The Russian space company Roscosmos will likely join the heated space race among U.S. companies, like SpaceX and Blue Origin, which are using reusable rockets to launch satellites into orbit.
“We follow technological breakthroughs very carefully in the Kremlin and in the relevant state institutions,” Dmitry Peskov, a spokesman for Putin, told the state controlled news agency Itar-Tass. “Competition is fierce enough. But we have all grounds to suppose that we can make a worthy contribution to this competition.”

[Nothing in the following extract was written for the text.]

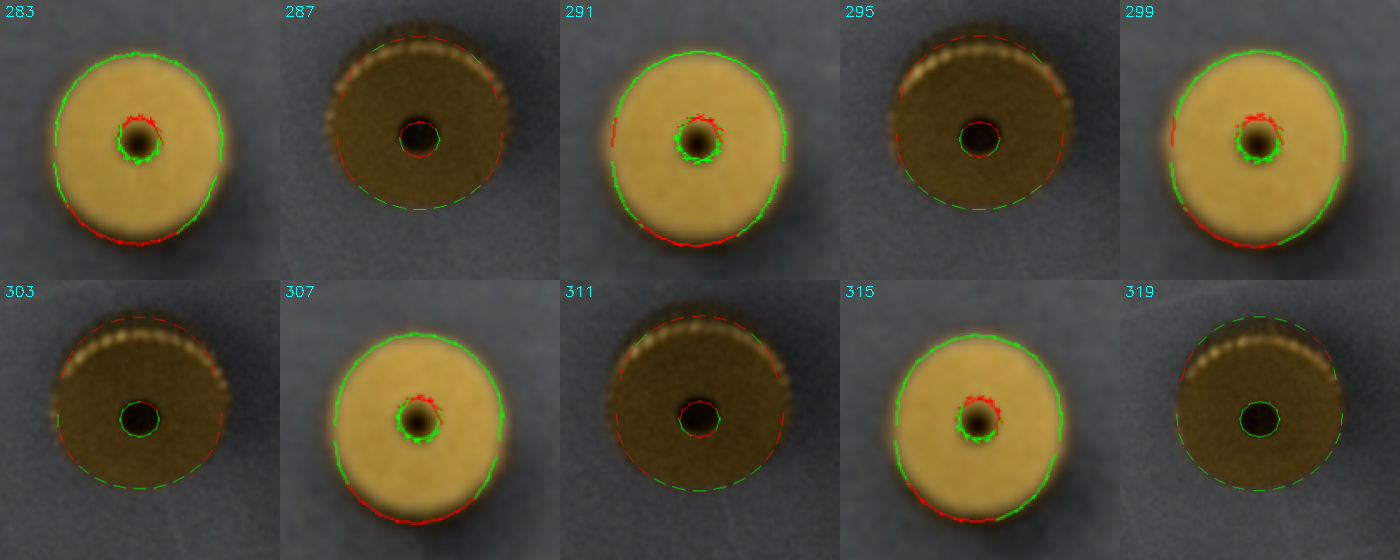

“It is extremely important to retain, for more than just the purposes of prestige, the status of a great space state, which has to correspond totally with new work, new ideas and new technology,” Peskov continued.
Peskov reiterated Roscosmos’s plan to send a manned mission to the moon.
NASA plans to resurrect a moon-orbiting program next year. Russia’s space program has even been sending U.S. astronauts into space since NASA’s Space Shuttle was decommissioned in 2011.
Roscosmos will likely start competing with U.S. private companies to launch satellites into space, and Russia is already trying to develop its own reusable rockets. Russia’s space program currently operates traditional one-use rockets.
SpaceX has already successfully resupplied the ISS seven times, but one SpaceX resupply mission in June of 2015 resulted in an explosion and a total loss of the spacecraft.
The company Orbital Sciences is also under contract with NASA to resupply the ISS, but the company has had failures. SpaceX and Russian company NPO Energomash are locked in a struggle to supply rocket engines to the U.S. military.